Keir Starmer has resigned, and the man who spent a decade building power in Manchester is now the overwhelming favourite to run Britain
Keir Starmer announced his resignation as Prime Minister on Monday, ending nearly two years in office that began with a landslide and ended under sustained pressure from his own party.
Starmer had vowed to fight any leadership challenge, but his position became untenable after Andy Burnham, the mayor of Greater Manchester, won a parliamentary by-election in Makerfield with a decisive share of the vote, clearing the last procedural hurdle to a leadership bid. Nominations open on July 9, and unless a serious rival emerges to contest him, Burnham could be inside 10 Downing Street within weeks.
Who is Andy Burnham?
Burnham, 56, is not a new face. Born in Aintree and raised in Culcheth, the son of a telephone engineer and a receptionist, he studied English at Cambridge before working his way up through Labour’s machinery, first as a researcher, then as an MP for Leigh from 2001. He held three Cabinet posts under Tony Blair and Gordon Brown, including Health Secretary, and ran for the Labour leadership twice, in 2010 and 2015, losing both times. Rather than fade into the backbenches, he left Westminster altogether in 2017 to become the first directly elected Mayor of Greater Manchester, a job most Westminster insiders considered a step down. It turned out to be the making of him.

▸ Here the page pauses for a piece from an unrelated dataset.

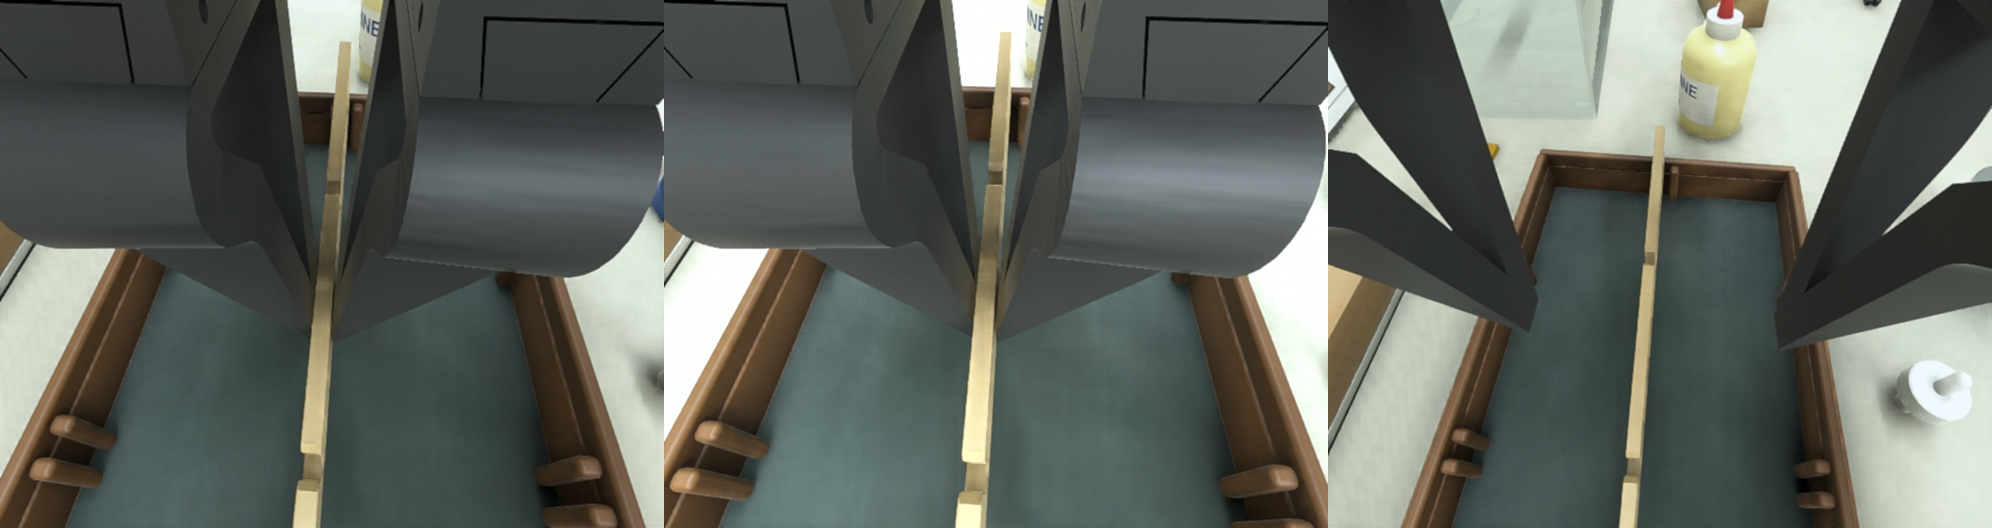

As mayor, Burnham brought Manchester’s buses and trams under public control through the Bee Network, capped fares, launched a homelessness scheme called A Bed Every Night, and pushed through the Hillsborough Independent Panel that exonerated 97 Liverpool fans. He earned the nickname “King of the North” during the pandemic, when he publicly clashed with Boris Johnson’s government over what he called London-centric lockdown funding. The title stuck, equal parts compliment and warning about his ambition.
‘Manchesterism’ to the fore
That record now underpins what he calls “Manchesterism,” a vision built on pulling power and money out of London and into Britain’s regions. He describes his economic approach as “business-friendly socialism”: greater state involvement in housing, transport and utilities, without committing to full nationalisation. He has promised to stay within existing fiscal rules and Labour’s pledge not to raise taxes on working people, while protecting the pensions triple lock, a combination critics say leaves little room to fund his ambitions. He has also tried to reassure markets after unsettling investors last year with comments about Britain being “in hock to the bond markets,” insisting since that he was misunderstood.
Politically, Burnham sits to the left of Starmer, campaigned to remain in the EU, and has said he would like Britain to rejoin in his lifetime, though he insists that is not a current priority. He backs some of the government’s tougher immigration measures while pushing to let asylum seekers stuck in the system work. Supporters call him one of Labour’s most natural communicators, comfortable in jeans and trainers, equally at home talking football, DJing 1990s tracks, or taking on a Prime Minister. Detractors call his politics short on detail and warn that running a country of 70 million bears little resemblance to running a city region of 3 million.
Whether Manchesterism can survive contact with Westminster and the bond markets is the question that will define his premiership before it has even begun.